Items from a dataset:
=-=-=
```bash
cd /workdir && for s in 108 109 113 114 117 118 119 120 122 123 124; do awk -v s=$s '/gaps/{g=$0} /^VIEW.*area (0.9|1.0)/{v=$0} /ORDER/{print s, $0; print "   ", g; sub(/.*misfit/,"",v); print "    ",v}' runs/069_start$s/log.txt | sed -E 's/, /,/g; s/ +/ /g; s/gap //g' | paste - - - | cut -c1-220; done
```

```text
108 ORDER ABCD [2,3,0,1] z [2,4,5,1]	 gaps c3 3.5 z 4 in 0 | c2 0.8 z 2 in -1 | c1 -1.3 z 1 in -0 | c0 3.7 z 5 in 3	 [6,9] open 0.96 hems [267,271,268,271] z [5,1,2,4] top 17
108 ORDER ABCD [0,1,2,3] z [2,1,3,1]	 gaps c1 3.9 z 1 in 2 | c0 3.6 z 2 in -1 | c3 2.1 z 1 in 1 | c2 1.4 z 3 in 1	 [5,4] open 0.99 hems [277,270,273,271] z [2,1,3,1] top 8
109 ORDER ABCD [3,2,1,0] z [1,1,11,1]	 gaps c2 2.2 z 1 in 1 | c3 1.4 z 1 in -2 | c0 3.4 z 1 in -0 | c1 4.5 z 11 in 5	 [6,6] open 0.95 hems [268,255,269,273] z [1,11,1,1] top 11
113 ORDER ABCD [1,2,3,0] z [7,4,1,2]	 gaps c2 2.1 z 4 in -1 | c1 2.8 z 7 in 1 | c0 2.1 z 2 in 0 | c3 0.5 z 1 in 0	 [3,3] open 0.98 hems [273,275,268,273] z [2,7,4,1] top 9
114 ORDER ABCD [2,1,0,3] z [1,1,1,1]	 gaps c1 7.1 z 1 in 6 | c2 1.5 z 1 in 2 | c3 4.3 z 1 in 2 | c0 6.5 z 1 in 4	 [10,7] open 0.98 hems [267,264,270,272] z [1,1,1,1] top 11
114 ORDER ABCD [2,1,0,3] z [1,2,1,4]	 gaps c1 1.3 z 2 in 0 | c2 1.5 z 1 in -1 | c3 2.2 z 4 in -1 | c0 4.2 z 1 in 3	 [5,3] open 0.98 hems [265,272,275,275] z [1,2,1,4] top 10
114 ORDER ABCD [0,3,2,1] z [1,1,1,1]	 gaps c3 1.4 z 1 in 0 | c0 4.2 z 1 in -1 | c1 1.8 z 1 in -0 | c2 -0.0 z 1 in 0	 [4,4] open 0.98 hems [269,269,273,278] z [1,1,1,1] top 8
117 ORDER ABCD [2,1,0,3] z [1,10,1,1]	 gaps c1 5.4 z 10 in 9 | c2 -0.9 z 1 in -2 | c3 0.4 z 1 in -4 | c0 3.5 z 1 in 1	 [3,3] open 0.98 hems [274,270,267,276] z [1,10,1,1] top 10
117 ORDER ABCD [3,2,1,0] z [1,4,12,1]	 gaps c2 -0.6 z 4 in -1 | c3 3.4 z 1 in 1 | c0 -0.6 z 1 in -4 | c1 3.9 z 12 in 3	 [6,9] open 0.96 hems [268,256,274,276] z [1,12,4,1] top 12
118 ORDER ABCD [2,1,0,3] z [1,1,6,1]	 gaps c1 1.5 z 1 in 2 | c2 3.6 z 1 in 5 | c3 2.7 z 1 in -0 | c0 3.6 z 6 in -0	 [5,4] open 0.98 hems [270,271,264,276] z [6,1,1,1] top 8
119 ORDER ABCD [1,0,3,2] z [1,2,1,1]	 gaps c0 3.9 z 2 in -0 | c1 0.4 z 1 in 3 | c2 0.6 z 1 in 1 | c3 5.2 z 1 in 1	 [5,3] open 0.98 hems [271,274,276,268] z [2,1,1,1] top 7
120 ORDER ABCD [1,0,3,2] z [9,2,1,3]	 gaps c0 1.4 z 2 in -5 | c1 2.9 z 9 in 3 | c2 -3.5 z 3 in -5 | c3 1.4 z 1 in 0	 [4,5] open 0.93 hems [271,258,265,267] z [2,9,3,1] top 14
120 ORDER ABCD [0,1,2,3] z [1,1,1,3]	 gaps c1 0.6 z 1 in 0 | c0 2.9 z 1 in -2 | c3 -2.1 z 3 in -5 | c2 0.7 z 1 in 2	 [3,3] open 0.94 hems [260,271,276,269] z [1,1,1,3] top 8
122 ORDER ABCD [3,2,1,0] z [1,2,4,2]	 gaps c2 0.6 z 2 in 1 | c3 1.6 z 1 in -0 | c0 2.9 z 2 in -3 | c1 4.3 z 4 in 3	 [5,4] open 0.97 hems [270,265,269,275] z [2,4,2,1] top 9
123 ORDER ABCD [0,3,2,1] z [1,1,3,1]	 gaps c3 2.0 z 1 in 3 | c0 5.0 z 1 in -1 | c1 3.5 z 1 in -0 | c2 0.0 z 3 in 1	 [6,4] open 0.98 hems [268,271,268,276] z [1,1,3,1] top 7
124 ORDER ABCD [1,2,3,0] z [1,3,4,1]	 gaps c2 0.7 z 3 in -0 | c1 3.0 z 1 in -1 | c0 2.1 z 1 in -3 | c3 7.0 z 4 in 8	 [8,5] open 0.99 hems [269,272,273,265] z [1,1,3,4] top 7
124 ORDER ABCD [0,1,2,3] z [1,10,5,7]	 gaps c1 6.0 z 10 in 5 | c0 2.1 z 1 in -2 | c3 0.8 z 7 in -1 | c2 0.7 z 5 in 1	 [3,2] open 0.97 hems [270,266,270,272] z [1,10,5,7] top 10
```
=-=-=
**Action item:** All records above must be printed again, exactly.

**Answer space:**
```bash
cd /workdir && for s in 108 109 113 114 117 118 119 120 122 123 124; do awk -v s=$s '/gaps/{g=$0} /^VIEW.*area (0.9|1.0)/{v=$0} /ORDER/{print s, $0; print "   ", g; sub(/.*misfit/,"",v); print "    ",v}' runs/069_start$s/log.txt | sed -E 's/, /,/g; s/ +/ /g; s/gap //g' | paste - - - | cut -c1-220; done
```

```text
108 ORDER ABCD [2,3,0,1] z [2,4,5,1]	 gaps c3 3.5 z 4 in 0 | c2 0.8 z 2 in -1 | c1 -1.3 z 1 in -0 | c0 3.7 z 5 in 3	 [6,9] open 0.96 hems [267,271,268,271] z [5,1,2,4] top 17
108 ORDER ABCD [0,1,2,3] z [2,1,3,1]	 gaps c1 3.9 z 1 in 2 | c0 3.6 z 2 in -1 | c3 2.1 z 1 in 1 | c2 1.4 z 3 in 1	 [5,4] open 0.99 hems [277,270,273,271] z [2,1,3,1] top 8
109 ORDER ABCD [3,2,1,0] z [1,1,11,1]	 gaps c2 2.2 z 1 in 1 | c3 1.4 z 1 in -2 | c0 3.4 z 1 in -0 | c1 4.5 z 11 in 5	 [6,6] open 0.95 hems [268,255,269,273] z [1,11,1,1] top 11
113 ORDER ABCD [1,2,3,0] z [7,4,1,2]	 gaps c2 2.1 z 4 in -1 | c1 2.8 z 7 in 1 | c0 2.1 z 2 in 0 | c3 0.5 z 1 in 0	 [3,3] open 0.98 hems [273,275,268,273] z [2,7,4,1] top 9
114 ORDER ABCD [2,1,0,3] z [1,1,1,1]	 gaps c1 7.1 z 1 in 6 | c2 1.5 z 1 in 2 | c3 4.3 z 1 in 2 | c0 6.5 z 1 in 4	 [10,7] open 0.98 hems [267,264,270,272] z [1,1,1,1] top 11
114 ORDER ABCD [2,1,0,3] z [1,2,1,4]	 gaps c1 1.3 z 2 in 0 | c2 1.5 z 1 in -1 | c3 2.2 z 4 in -1 | c0 4.2 z 1 in 3	 [5,3] open 0.98 hems [265,272,275,275] z [1,2,1,4] top 10
114 ORDER ABCD [0,3,2,1] z [1,1,1,1]	 gaps c3 1.4 z 1 in 0 | c0 4.2 z 1 in -1 | c1 1.8 z 1 in -0 | c2 -0.0 z 1 in 0	 [4,4] open 0.98 hems [269,269,273,278] z [1,1,1,1] top 8
117 ORDER ABCD [2,1,0,3] z [1,10,1,1]	 gaps c1 5.4 z 10 in 9 | c2 -0.9 z 1 in -2 | c3 0.4 z 1 in -4 | c0 3.5 z 1 in 1	 [3,3] open 0.98 hems [274,270,267,276] z [1,10,1,1] top 10
117 ORDER ABCD [3,2,1,0] z [1,4,12,1]	 gaps c2 -0.6 z 4 in -1 | c3 3.4 z 1 in 1 | c0 -0.6 z 1 in -4 | c1 3.9 z 12 in 3	 [6,9] open 0.96 hems [268,256,274,276] z [1,12,4,1] top 12
118 ORDER ABCD [2,1,0,3] z [1,1,6,1]	 gaps c1 1.5 z 1 in 2 | c2 3.6 z 1 in 5 | c3 2.7 z 1 in -0 | c0 3.6 z 6 in -0	 [5,4] open 0.98 hems [270,271,264,276] z [6,1,1,1] top 8
119 ORDER ABCD [1,0,3,2] z [1,2,1,1]	 gaps c0 3.9 z 2 in -0 | c1 0.4 z 1 in 3 | c2 0.6 z 1 in 1 | c3 5.2 z 1 in 1	 [5,3] open 0.98 hems [271,274,276,268] z [2,1,1,1] top 7
120 ORDER ABCD [1,0,3,2] z [9,2,1,3]	 gaps c0 1.4 z 2 in -5 | c1 2.9 z 9 in 3 | c2 -3.5 z 3 in -5 | c3 1.4 z 1 in 0	 [4,5] open 0.93 hems [271,258,265,267] z [2,9,3,1] top 14
120 ORDER ABCD [0,1,2,3] z [1,1,1,3]	 gaps c1 0.6 z 1 in 0 | c0 2.9 z 1 in -2 | c3 -2.1 z 3 in -5 | c2 0.7 z 1 in 2	 [3,3] open 0.94 hems [260,271,276,269] z [1,1,1,3] top 8
122 ORDER ABCD [3,2,1,0] z [1,2,4,2]	 gaps c2 0.6 z 2 in 1 | c3 1.6 z 1 in -0 | c0 2.9 z 2 in -3 | c1 4.3 z 4 in 3	 [5,4] open 0.97 hems [270,265,269,275] z [2,4,2,1] top 9
123 ORDER ABCD [0,3,2,1] z [1,1,3,1]	 gaps c3 2.0 z 1 in 3 | c0 5.0 z 1 in -1 | c1 3.5 z 1 in -0 | c2 0.0 z 3 in 1	 [6,4] open 0.98 hems [268,271,268,276] z [1,1,3,1] top 7
124 ORDER ABCD [1,2,3,0] z [1,3,4,1]	 gaps c2 0.7 z 3 in -0 | c1 3.0 z 1 in -1 | c0 2.1 z 1 in -3 | c3 7.0 z 4 in 8	 [8,5] open 0.99 hems [269,272,273,265] z [1,1,3,4] top 7
124 ORDER ABCD [0,1,2,3] z [1,10,5,7]	 gaps c1 6.0 z 10 in 5 | c0 2.1 z 1 in -2 | c3 0.8 z 7 in -1 | c2 0.7 z 5 in 1	 [3,2] open 0.97 hems [270,266,270,272] z [1,10,5,7] top 10
```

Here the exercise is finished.